Philippines: Higher rice, corn imports loom
The Philippines may import more rice and corn this year due to lower rice production and the extension of lower tariffs, according to the United States Department of Agriculture (USDA).
In a report, the USDA-Foreign Agricultural Service (FAS) raised its rice import forecast for the Philippines to 3.8 million metric tons (MT) this year from the previous target of 3.4 million MT.
The higher forecast was “because of the need to cover for the production shortfall,” it said.
Earlier, the Federation of Free Farmers (FFF) said the country may need to import at least three million MT of rice with a looming shortage due to low production and higher food utilization.
However, the Department of Agriculture (DA) dismissed the looming rice shortage this year.
In its latest report, the USDA said the Philippines’ milled rice production was expected to be lower, down to 11.975 million MT from the earlier forecast of 12.411 million MT for the year.
The USDA cited damage from Super Typhoon Karding in September last year as among the factors for the lower projection.
“Area harvested was lowered to 4.7 million hectares because of the damage brought by Super Typhoon Karding,” it said.
Meanwhile, the diminished fertilizer application will also lower rice yields.
The Philippines’ fertilizer imports saw a decline from April to July, which are “periods when it is most needed for growing crops,” the US agency said.
It also cited the decline in the total nitrogen value of fertilizers imported from July to August by 46 percent.
“Because of this data (and in consultation with industry contacts), FAS Manila believes that there should be contraction of rice production for MY 2022/23 Quarter 1 rather than the one percent increase in the official government data,” the USDA said.
The USDA has also estimated the country’s rice consumption to reach 15.7 million MT next year, higher than its previous forecast of 15.6 million MT.
This is in line with the shifting of demand from high-priced bread to rice, it said.
Ending stocks were lowered further to 4.19 million MT from 4.61 million MT to reflect higher demand.
For corn, the USDA expects the Philippines to import one million MT, up by 300,000 MT from its previous projection.
The increase is attributed to the extension of lower tariffs through 2023, as well as competitive ASEAN corn price quotes.
For the country’s corn production, the US agency maintained its forecast of 7.9 million MT.
“While farmgate prices have become attractive for corn farmers, this was tempered by the high production costs (of which fertilizer is a major factor). As with rice, FAS Manila believes that there is a reduction in corn production (as opposed to Philippine government data),” it said.
The USDA also expects the corn feed consumption to increase by 300,000 MT to 6.9 million MT due to the extension of lower tariffs and competitive future price quotes.
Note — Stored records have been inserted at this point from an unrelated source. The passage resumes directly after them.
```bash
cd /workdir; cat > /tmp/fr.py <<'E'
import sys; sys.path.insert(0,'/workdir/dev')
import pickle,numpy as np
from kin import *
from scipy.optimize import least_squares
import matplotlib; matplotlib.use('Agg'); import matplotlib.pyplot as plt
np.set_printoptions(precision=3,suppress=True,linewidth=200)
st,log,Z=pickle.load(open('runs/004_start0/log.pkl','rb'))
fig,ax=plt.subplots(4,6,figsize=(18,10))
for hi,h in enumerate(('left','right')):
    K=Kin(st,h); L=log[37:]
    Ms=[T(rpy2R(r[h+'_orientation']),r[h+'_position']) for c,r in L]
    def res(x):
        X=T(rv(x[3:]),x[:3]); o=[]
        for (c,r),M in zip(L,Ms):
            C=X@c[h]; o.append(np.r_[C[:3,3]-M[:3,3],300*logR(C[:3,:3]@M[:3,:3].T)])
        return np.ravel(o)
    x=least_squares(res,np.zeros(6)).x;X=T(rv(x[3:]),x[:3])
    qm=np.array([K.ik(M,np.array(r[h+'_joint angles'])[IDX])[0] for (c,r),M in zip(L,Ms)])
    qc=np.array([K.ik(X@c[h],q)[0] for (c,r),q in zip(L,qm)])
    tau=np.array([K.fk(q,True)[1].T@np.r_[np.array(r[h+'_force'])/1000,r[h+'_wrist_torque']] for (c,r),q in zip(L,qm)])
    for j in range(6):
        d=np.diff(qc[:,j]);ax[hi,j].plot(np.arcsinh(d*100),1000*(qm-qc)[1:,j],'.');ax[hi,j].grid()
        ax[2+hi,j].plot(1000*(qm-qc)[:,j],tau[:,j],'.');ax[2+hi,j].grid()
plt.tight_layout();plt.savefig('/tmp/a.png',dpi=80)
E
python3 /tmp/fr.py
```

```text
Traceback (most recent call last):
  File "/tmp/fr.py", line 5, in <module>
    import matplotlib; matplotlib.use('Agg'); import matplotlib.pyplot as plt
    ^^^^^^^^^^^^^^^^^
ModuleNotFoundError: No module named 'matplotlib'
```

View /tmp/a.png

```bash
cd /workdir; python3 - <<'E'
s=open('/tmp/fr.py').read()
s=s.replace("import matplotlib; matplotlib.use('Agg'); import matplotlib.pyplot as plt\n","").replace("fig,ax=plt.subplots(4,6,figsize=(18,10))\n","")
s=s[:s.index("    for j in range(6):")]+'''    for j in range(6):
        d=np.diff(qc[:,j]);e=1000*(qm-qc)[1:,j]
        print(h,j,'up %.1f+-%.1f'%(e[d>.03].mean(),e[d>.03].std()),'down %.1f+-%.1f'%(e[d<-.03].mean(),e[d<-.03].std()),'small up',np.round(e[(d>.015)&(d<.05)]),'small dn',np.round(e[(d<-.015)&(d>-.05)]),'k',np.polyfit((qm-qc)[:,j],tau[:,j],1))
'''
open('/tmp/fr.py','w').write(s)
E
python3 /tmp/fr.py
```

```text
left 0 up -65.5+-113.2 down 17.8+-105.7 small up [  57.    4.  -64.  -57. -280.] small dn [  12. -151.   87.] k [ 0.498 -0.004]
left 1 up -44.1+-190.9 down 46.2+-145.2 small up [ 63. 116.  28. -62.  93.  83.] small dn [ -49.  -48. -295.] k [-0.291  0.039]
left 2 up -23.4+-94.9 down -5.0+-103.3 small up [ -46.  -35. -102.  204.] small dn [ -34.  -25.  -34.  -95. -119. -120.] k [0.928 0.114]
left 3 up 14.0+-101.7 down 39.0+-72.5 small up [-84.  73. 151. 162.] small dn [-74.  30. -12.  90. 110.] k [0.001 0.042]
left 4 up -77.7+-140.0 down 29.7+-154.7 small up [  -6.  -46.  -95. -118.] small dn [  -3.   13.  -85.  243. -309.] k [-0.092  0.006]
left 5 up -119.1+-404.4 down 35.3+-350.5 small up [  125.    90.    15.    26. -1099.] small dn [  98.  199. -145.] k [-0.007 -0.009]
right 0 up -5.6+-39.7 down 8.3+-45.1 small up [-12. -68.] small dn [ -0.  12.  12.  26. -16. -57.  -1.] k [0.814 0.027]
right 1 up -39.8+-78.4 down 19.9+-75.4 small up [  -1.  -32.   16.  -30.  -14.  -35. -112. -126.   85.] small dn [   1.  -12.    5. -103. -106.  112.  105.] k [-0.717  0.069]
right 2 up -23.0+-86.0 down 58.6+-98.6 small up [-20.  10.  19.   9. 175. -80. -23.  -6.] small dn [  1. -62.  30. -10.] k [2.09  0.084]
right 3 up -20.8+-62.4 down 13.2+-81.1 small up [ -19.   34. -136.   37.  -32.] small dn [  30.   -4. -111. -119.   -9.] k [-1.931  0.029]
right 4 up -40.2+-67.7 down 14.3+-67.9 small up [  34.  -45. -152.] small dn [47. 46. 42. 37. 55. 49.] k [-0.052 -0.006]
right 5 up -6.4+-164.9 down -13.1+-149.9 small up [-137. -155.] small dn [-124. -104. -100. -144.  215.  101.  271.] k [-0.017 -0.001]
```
“Corn is still the preferred feed ingredient, especially for broilers and layers when available,” it said.
Last month, President Marcos approved the endorsement by the Board’s Committee on Tariff and Related Matters to extend the low Most Favored Nation (MFN) tariff rates on meat of swine (fresh, chilled, or frozen), maize, rice, and coal under Executive Order (EO) No. 171 for another year.
EO 171 was then signed last May by then president Rodrigo Duterte to bring down prices and stabilize the supply of agricultural products in the country
It extended the 15-percent in-quota and 25-percent out-quota tariff rates for pork were extended until Dec. 31 this year, and will revert back to 30 percent and 40 percent, respectively, by Jan. 1.
It also extended until the end of the year the reduced tariff of 35 percent on imported rice, and will return to 40-percent in-quota and 50-percent out quota tariff rates by January.
The EO also lowered the in-quota tariffs on corn imports to five percent from 35 percent until the end of the year.
With the higher projections for corn, the country is seen to import and consume less wheat this year.
The USDA has estimated wheat imports to reach 5.8 million MT, down 900,000 MT from its previous forecast, because of higher wheat prices and competitive corn quotes.
Feed wheat consumption is also expected to decline, by 200,000 MT to 2.5 million MT because of expectations that some demand will shift to corn, it said.